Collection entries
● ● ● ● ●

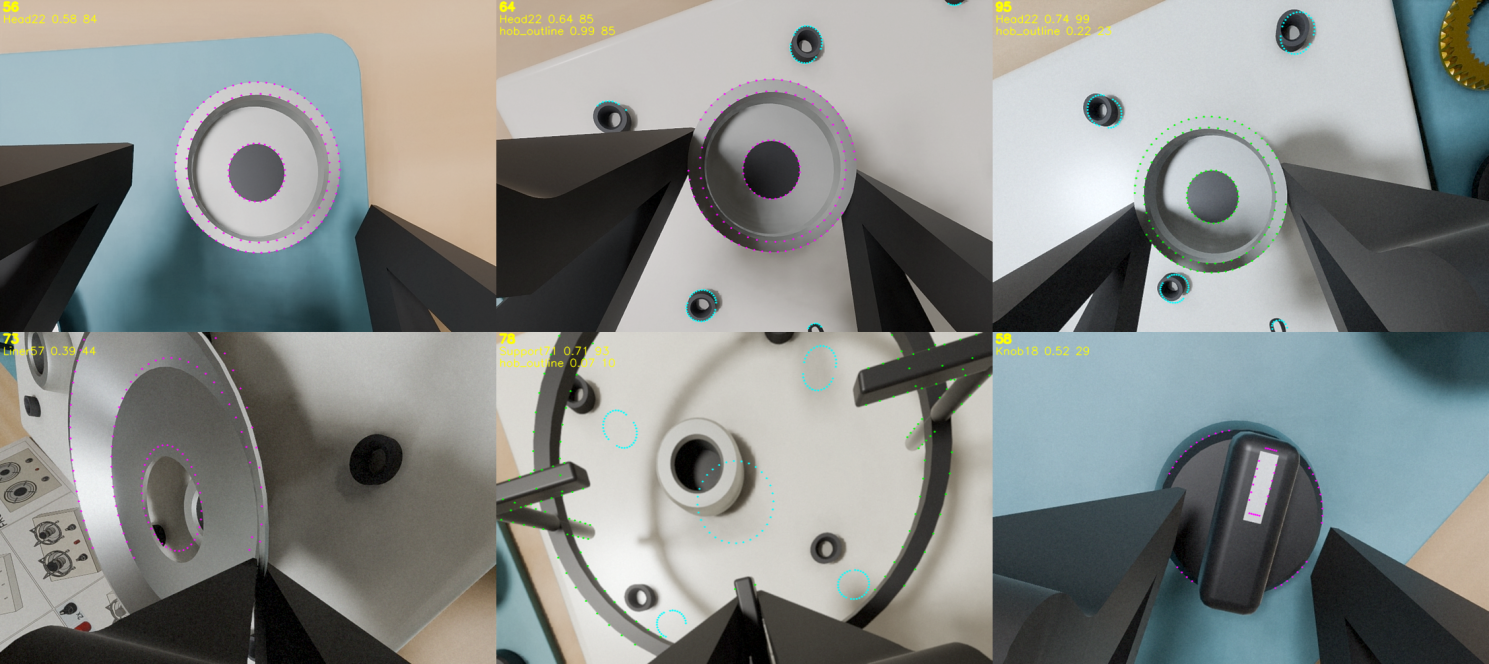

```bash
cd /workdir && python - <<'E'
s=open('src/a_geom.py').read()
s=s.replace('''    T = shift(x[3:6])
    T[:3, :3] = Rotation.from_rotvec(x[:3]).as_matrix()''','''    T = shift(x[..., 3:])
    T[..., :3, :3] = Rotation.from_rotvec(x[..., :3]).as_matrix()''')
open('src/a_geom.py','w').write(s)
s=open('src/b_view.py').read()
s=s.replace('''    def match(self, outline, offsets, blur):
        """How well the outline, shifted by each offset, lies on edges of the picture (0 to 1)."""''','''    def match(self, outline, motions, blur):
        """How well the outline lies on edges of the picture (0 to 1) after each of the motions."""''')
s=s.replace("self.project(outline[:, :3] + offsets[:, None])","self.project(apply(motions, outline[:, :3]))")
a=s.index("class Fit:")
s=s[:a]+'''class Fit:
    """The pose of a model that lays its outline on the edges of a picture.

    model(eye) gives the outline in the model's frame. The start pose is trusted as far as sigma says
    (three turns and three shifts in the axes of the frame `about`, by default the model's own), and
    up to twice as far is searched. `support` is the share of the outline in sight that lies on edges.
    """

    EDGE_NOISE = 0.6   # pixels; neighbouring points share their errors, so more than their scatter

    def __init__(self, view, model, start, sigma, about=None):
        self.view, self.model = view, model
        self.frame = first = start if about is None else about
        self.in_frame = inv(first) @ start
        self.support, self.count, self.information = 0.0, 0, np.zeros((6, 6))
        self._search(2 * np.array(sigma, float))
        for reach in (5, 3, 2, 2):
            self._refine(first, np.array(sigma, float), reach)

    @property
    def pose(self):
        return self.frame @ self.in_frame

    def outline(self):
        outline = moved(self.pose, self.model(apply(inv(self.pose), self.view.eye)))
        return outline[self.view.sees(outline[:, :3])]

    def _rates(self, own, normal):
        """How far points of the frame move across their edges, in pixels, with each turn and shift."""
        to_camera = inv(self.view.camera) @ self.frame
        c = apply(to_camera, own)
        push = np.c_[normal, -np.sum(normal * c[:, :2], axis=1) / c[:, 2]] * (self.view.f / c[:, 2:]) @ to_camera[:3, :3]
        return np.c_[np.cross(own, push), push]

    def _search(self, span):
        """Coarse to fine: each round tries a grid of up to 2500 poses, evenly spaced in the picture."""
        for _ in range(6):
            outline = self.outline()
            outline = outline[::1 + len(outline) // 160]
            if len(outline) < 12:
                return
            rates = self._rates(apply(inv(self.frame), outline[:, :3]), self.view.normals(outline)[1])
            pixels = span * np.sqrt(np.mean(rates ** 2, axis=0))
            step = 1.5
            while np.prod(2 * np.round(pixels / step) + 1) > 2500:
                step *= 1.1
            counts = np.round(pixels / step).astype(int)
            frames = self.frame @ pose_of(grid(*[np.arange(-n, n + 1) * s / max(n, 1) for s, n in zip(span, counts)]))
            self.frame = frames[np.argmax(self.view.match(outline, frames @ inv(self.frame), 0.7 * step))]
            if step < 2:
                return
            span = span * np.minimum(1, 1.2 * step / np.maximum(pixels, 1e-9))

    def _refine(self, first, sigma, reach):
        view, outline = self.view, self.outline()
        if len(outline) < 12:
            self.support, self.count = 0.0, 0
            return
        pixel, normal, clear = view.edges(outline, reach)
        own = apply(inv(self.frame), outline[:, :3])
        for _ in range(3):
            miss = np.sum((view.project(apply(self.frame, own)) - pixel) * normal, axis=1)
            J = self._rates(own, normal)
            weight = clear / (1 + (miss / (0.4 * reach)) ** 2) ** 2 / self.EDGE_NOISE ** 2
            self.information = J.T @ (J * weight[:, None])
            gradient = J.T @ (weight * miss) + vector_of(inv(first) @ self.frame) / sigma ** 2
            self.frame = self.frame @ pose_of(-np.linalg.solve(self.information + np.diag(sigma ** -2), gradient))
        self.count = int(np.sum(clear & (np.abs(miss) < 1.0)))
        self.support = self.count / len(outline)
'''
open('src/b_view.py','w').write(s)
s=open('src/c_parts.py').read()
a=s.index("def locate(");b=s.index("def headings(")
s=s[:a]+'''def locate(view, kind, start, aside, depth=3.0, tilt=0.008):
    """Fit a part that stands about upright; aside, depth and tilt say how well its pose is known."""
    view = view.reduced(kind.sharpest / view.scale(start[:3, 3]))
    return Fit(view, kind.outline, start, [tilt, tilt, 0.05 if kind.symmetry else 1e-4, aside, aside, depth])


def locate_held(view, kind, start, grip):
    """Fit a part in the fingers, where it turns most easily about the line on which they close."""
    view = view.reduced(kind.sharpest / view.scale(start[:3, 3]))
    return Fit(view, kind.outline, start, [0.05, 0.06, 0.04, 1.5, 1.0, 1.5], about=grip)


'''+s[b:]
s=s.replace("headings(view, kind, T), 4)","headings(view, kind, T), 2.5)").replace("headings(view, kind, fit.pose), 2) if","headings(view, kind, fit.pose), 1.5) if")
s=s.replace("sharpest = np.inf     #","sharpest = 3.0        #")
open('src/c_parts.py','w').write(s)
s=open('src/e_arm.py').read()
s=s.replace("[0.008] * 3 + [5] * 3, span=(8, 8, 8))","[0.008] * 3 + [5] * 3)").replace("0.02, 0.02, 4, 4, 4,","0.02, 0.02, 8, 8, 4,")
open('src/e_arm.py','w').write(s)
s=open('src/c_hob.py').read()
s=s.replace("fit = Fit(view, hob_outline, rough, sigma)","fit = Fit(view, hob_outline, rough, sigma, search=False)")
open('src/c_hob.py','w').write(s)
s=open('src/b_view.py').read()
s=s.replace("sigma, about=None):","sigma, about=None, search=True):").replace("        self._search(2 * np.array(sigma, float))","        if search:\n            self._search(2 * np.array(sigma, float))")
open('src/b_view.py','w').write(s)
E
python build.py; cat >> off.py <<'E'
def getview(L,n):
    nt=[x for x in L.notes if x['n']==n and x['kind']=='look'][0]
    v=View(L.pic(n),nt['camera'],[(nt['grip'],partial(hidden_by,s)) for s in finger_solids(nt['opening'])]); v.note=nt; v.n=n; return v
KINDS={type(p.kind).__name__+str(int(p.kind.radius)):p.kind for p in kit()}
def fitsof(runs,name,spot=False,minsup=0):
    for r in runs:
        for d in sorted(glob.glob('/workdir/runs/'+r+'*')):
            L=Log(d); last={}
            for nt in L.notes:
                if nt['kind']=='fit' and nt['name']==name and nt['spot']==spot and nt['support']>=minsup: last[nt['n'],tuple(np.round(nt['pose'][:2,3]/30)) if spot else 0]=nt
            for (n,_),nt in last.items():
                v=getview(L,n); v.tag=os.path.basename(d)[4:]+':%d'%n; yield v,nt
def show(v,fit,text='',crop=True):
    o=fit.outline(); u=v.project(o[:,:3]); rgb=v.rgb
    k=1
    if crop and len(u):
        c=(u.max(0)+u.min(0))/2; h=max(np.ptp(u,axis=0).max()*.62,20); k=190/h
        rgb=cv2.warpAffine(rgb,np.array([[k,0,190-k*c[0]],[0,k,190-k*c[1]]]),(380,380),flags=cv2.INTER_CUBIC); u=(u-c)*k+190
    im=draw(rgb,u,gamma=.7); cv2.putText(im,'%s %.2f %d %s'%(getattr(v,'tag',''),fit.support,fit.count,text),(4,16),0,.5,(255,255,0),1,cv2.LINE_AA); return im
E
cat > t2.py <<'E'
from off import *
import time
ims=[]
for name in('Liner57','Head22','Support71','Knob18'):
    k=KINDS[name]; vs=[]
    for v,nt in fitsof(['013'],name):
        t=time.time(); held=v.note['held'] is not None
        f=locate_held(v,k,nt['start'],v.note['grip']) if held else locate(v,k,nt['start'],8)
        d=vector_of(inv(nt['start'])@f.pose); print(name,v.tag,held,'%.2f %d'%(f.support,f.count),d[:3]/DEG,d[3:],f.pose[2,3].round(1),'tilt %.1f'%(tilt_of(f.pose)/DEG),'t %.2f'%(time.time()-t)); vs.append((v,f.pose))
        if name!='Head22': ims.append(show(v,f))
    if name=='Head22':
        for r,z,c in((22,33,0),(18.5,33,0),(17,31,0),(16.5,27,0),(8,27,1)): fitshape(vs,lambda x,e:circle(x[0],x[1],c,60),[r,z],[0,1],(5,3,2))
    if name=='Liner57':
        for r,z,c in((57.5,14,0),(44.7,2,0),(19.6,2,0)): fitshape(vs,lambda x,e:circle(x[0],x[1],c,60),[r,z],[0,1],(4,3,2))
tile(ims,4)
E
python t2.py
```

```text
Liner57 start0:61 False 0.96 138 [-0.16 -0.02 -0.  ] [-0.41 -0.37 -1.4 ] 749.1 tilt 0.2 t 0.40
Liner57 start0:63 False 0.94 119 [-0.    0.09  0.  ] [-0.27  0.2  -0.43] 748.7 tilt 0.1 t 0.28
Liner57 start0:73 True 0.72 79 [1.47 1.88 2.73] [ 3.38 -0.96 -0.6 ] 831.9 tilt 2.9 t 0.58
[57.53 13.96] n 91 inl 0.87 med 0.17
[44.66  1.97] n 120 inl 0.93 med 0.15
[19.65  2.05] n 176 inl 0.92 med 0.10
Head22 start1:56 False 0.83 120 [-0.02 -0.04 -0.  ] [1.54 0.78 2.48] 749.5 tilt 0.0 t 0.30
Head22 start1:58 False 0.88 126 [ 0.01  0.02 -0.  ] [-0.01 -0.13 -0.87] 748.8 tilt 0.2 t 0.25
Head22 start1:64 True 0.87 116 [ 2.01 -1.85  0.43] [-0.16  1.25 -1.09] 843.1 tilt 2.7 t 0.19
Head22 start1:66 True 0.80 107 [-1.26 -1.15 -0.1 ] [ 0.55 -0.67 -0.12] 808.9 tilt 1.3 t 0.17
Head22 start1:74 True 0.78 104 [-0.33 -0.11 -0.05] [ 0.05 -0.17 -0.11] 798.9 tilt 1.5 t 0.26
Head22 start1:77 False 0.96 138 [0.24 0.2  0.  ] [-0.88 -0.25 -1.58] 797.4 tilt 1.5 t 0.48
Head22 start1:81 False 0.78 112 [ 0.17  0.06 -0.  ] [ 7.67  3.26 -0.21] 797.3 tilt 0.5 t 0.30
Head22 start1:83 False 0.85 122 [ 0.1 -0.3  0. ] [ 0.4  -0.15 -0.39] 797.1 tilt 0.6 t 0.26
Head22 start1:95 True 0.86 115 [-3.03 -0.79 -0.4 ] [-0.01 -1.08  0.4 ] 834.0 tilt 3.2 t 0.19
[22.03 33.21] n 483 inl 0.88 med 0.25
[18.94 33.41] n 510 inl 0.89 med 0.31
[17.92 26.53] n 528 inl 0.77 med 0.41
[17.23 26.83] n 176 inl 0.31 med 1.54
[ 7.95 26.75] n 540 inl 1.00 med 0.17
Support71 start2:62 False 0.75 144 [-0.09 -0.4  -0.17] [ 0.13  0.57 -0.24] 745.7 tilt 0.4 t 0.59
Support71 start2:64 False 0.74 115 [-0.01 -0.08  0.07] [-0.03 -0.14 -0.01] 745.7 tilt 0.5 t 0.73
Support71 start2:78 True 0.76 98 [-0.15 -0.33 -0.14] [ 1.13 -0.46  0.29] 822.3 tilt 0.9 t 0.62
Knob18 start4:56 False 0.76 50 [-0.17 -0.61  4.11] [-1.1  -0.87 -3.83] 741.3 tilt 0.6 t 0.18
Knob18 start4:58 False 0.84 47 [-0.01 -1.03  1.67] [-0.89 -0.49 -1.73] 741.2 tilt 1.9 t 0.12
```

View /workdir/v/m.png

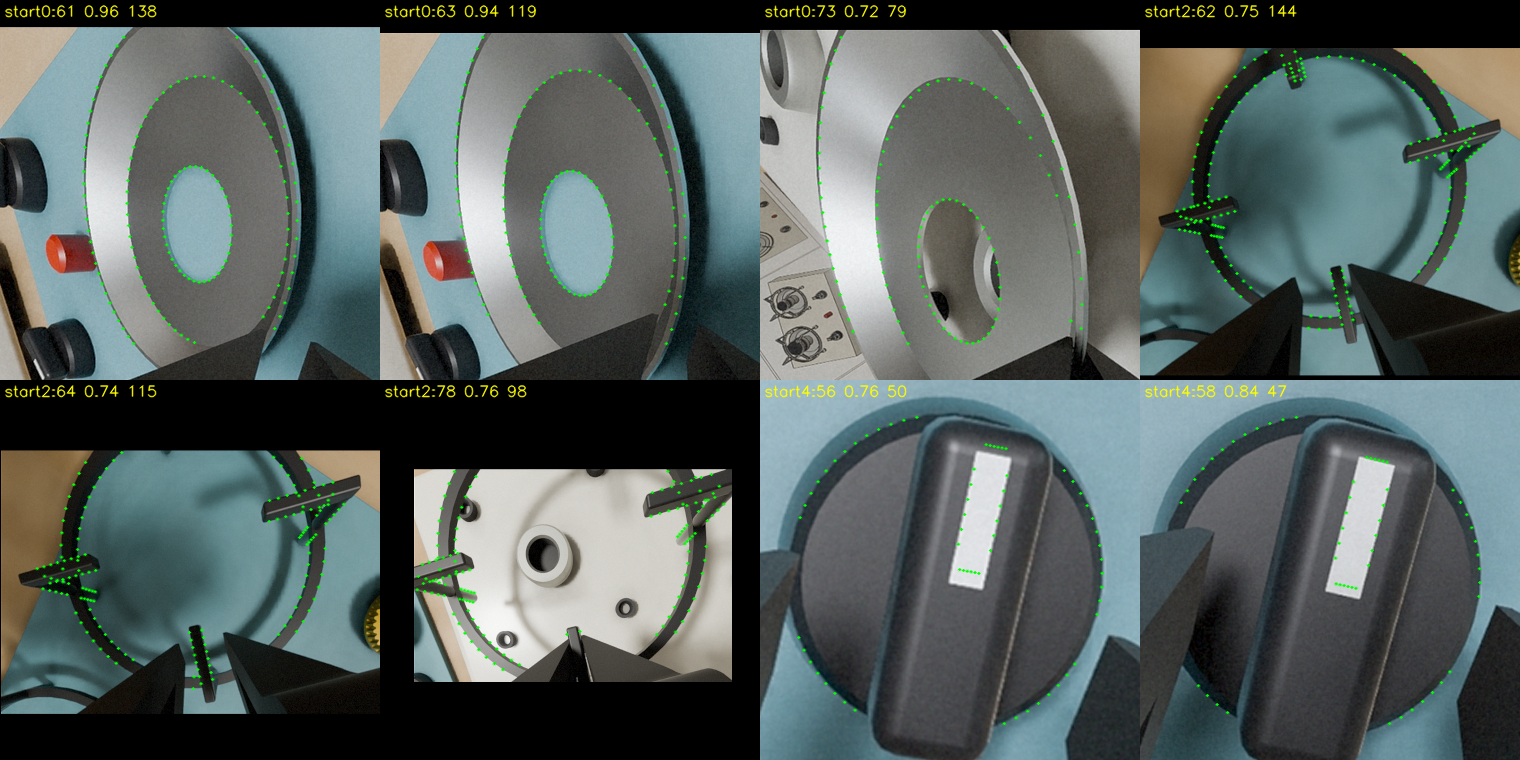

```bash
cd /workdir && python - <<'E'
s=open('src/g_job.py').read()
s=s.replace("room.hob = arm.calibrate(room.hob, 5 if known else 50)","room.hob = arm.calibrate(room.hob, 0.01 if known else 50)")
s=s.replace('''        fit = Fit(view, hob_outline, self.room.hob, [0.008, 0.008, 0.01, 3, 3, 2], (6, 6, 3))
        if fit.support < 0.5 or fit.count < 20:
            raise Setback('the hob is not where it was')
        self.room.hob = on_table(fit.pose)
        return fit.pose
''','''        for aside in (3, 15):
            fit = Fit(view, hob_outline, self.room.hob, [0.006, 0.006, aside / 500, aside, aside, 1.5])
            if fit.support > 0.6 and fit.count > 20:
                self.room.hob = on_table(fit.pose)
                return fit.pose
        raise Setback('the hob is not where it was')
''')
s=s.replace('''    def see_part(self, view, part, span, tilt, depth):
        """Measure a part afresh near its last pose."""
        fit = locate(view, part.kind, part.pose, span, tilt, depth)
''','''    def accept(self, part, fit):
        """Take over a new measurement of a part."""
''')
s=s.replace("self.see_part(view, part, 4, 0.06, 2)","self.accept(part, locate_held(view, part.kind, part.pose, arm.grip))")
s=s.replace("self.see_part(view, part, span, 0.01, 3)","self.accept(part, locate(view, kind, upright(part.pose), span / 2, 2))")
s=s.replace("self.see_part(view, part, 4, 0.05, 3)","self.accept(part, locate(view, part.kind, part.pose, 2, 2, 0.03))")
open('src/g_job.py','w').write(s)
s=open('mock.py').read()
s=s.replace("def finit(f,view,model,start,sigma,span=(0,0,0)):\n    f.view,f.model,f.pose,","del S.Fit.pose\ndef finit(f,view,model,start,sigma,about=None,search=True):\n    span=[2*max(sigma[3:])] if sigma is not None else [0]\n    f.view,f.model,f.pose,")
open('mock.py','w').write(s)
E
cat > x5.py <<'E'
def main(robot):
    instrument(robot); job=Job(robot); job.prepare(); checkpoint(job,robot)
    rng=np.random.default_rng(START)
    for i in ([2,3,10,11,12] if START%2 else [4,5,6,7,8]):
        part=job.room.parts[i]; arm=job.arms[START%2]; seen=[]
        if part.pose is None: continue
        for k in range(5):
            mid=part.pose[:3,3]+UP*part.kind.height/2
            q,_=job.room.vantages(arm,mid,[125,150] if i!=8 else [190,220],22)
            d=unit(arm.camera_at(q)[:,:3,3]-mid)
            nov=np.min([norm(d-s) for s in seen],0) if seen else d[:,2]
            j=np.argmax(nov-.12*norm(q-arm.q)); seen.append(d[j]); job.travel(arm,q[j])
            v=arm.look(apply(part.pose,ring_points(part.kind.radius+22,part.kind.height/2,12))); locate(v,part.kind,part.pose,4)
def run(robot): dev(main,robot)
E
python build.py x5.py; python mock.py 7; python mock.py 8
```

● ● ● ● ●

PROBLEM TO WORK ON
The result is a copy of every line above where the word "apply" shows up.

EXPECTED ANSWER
s=s.replace("self.project(outline[:, :3] + offsets[:, None])","self.project(apply(motions, outline[:, :3]))")
        outline = moved(self.pose, self.model(apply(inv(self.pose), self.view.eye)))
        c = apply(to_camera, own)
            rates = self._rates(apply(inv(self.frame), outline[:, :3]), self.view.normals(outline)[1])
        own = apply(inv(self.frame), outline[:, :3])
            miss = np.sum((view.project(apply(self.frame, own)) - pixel) * normal, axis=1)
            v=arm.look(apply(part.pose,ring_points(part.kind.radius+22,part.kind.height/2,12))); locate(v,part.kind,part.pose,4)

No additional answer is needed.